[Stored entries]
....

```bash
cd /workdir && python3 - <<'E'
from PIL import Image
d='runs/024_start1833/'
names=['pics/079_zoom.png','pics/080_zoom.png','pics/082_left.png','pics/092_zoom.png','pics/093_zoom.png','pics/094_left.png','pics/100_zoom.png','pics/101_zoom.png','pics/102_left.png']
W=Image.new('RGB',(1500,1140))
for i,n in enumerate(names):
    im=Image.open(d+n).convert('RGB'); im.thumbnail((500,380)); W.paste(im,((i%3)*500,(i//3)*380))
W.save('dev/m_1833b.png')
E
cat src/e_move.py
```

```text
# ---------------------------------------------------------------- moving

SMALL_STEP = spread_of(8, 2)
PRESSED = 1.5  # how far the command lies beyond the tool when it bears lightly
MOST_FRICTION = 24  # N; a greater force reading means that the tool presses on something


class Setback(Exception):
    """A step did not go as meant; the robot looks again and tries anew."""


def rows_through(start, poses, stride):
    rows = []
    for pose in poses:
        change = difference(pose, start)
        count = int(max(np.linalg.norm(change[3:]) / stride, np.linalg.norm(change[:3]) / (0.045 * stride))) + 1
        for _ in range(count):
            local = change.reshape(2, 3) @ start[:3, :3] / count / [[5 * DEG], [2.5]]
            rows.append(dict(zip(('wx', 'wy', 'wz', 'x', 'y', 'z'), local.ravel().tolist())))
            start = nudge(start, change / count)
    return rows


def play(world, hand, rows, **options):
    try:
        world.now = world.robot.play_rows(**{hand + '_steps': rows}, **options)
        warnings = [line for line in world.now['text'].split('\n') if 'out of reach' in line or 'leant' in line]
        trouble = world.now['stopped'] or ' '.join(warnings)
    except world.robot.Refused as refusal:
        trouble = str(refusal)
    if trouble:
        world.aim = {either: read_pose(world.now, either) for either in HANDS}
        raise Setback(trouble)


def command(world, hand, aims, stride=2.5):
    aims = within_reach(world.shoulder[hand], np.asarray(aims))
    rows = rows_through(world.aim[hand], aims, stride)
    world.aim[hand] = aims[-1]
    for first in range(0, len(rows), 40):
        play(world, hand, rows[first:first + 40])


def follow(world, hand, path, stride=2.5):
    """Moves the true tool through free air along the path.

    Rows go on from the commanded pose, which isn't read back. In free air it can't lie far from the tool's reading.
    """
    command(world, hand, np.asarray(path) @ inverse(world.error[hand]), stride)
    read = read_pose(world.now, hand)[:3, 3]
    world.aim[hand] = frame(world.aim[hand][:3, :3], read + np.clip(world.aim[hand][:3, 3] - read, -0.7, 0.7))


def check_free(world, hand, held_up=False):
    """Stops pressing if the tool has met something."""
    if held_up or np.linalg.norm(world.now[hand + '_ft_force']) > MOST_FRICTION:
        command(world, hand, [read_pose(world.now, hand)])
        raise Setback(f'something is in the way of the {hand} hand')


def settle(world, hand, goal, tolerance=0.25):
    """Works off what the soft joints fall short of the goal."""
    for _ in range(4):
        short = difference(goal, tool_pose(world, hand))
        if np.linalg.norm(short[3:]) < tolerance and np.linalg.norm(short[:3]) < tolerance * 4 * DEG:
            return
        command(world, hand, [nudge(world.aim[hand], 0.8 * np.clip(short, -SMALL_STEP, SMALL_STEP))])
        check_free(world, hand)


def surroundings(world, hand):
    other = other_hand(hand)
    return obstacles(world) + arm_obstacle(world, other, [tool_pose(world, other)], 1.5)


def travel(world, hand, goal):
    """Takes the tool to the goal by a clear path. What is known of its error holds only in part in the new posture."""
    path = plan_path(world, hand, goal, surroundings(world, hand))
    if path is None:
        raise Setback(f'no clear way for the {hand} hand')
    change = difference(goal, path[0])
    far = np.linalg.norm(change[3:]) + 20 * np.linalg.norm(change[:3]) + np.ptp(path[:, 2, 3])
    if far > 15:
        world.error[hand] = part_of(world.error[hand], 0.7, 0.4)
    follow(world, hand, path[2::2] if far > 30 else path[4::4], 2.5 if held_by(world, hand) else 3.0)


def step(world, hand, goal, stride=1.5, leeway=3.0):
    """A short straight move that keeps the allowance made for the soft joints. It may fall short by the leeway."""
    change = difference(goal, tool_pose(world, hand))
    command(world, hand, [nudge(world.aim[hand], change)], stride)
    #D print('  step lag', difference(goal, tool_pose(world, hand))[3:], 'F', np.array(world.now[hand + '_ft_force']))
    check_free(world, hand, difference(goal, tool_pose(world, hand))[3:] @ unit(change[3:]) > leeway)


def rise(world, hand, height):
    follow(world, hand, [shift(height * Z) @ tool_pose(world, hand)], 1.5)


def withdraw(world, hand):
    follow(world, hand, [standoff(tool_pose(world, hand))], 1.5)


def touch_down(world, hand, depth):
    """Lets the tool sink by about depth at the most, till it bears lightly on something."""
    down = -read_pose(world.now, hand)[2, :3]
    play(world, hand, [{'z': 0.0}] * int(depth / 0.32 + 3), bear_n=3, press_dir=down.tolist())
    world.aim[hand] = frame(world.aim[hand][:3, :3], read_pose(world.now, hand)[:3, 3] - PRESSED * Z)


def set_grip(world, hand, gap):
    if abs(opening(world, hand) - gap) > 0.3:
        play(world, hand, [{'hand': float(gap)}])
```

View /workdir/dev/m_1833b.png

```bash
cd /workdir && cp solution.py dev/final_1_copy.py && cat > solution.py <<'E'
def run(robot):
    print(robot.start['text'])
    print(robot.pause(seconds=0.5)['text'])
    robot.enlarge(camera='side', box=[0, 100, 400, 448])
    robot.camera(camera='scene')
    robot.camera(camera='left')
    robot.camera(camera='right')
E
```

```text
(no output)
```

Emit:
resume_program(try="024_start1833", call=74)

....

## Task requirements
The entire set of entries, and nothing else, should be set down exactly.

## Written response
```bash
cd /workdir && python3 - <<'E'
from PIL import Image
d='runs/024_start1833/'
names=['pics/079_zoom.png','pics/080_zoom.png','pics/082_left.png','pics/092_zoom.png','pics/093_zoom.png','pics/094_left.png','pics/100_zoom.png','pics/101_zoom.png','pics/102_left.png']
W=Image.new('RGB',(1500,1140))
for i,n in enumerate(names):
    im=Image.open(d+n).convert('RGB'); im.thumbnail((500,380)); W.paste(im,((i%3)*500,(i//3)*380))
W.save('dev/m_1833b.png')
E
cat src/e_move.py
```

```text
# ---------------------------------------------------------------- moving

SMALL_STEP = spread_of(8, 2)
PRESSED = 1.5  # how far the command lies beyond the tool when it bears lightly
MOST_FRICTION = 24  # N; a greater force reading means that the tool presses on something


class Setback(Exception):
    """A step did not go as meant; the robot looks again and tries anew."""


def rows_through(start, poses, stride):
    rows = []
    for pose in poses:
        change = difference(pose, start)
        count = int(max(np.linalg.norm(change[3:]) / stride, np.linalg.norm(change[:3]) / (0.045 * stride))) + 1
        for _ in range(count):
            local = change.reshape(2, 3) @ start[:3, :3] / count / [[5 * DEG], [2.5]]
            rows.append(dict(zip(('wx', 'wy', 'wz', 'x', 'y', 'z'), local.ravel().tolist())))
            start = nudge(start, change / count)
    return rows


def play(world, hand, rows, **options):
    try:
        world.now = world.robot.play_rows(**{hand + '_steps': rows}, **options)
        warnings = [line for line in world.now['text'].split('\n') if 'out of reach' in line or 'leant' in line]
        trouble = world.now['stopped'] or ' '.join(warnings)
    except world.robot.Refused as refusal:
        trouble = str(refusal)
    if trouble:
        world.aim = {either: read_pose(world.now, either) for either in HANDS}
        raise Setback(trouble)


def command(world, hand, aims, stride=2.5):
    aims = within_reach(world.shoulder[hand], np.asarray(aims))
    rows = rows_through(world.aim[hand], aims, stride)
    world.aim[hand] = aims[-1]
    for first in range(0, len(rows), 40):
        play(world, hand, rows[first:first + 40])


def follow(world, hand, path, stride=2.5):
    """Moves the true tool through free air along the path.

    Rows go on from the commanded pose, which isn't read back. In free air it can't lie far from the tool's reading.
    """
    command(world, hand, np.asarray(path) @ inverse(world.error[hand]), stride)
    read = read_pose(world.now, hand)[:3, 3]
    world.aim[hand] = frame(world.aim[hand][:3, :3], read + np.clip(world.aim[hand][:3, 3] - read, -0.7, 0.7))


def check_free(world, hand, held_up=False):
    """Stops pressing if the tool has met something."""
    if held_up or np.linalg.norm(world.now[hand + '_ft_force']) > MOST_FRICTION:
        command(world, hand, [read_pose(world.now, hand)])
        raise Setback(f'something is in the way of the {hand} hand')


def settle(world, hand, goal, tolerance=0.25):
    """Works off what the soft joints fall short of the goal."""
    for _ in range(4):
        short = difference(goal, tool_pose(world, hand))
        if np.linalg.norm(short[3:]) < tolerance and np.linalg.norm(short[:3]) < tolerance * 4 * DEG:
            return
        command(world, hand, [nudge(world.aim[hand], 0.8 * np.clip(short, -SMALL_STEP, SMALL_STEP))])
        check_free(world, hand)


def surroundings(world, hand):
    other = other_hand(hand)
    return obstacles(world) + arm_obstacle(world, other, [tool_pose(world, other)], 1.5)


def travel(world, hand, goal):
    """Takes the tool to the goal by a clear path. What is known of its error holds only in part in the new posture."""
    path = plan_path(world, hand, goal, surroundings(world, hand))
    if path is None:
        raise Setback(f'no clear way for the {hand} hand')
    change = difference(goal, path[0])
    far = np.linalg.norm(change[3:]) + 20 * np.linalg.norm(change[:3]) + np.ptp(path[:, 2, 3])
    if far > 15:
        world.error[hand] = part_of(world.error[hand], 0.7, 0.4)
    follow(world, hand, path[2::2] if far > 30 else path[4::4], 2.5 if held_by(world, hand) else 3.0)


def step(world, hand, goal, stride=1.5, leeway=3.0):
    """A short straight move that keeps the allowance made for the soft joints. It may fall short by the leeway."""
    change = difference(goal, tool_pose(world, hand))
    command(world, hand, [nudge(world.aim[hand], change)], stride)
    #D print('  step lag', difference(goal, tool_pose(world, hand))[3:], 'F', np.array(world.now[hand + '_ft_force']))
    check_free(world, hand, difference(goal, tool_pose(world, hand))[3:] @ unit(change[3:]) > leeway)


def rise(world, hand, height):
    follow(world, hand, [shift(height * Z) @ tool_pose(world, hand)], 1.5)


def withdraw(world, hand):
    follow(world, hand, [standoff(tool_pose(world, hand))], 1.5)


def touch_down(world, hand, depth):
    """Lets the tool sink by about depth at the most, till it bears lightly on something."""
    down = -read_pose(world.now, hand)[2, :3]
    play(world, hand, [{'z': 0.0}] * int(depth / 0.32 + 3), bear_n=3, press_dir=down.tolist())
    world.aim[hand] = frame(world.aim[hand][:3, :3], read_pose(world.now, hand)[:3, 3] - PRESSED * Z)


def set_grip(world, hand, gap):
    if abs(opening(world, hand) - gap) > 0.3:
        play(world, hand, [{'hand': float(gap)}])
```

View /workdir/dev/m_1833b.png

```bash
cd /workdir && cp solution.py dev/final_1_copy.py && cat > solution.py <<'E'
def run(robot):
    print(robot.start['text'])
    print(robot.pause(seconds=0.5)['text'])
    robot.enlarge(camera='side', box=[0, 100, 400, 448])
    robot.camera(camera='scene')
    robot.camera(camera='left')
    robot.camera(camera='right')
E
```

```text
(no output)
```

Emit:
resume_program(try="024_start1833", call=74)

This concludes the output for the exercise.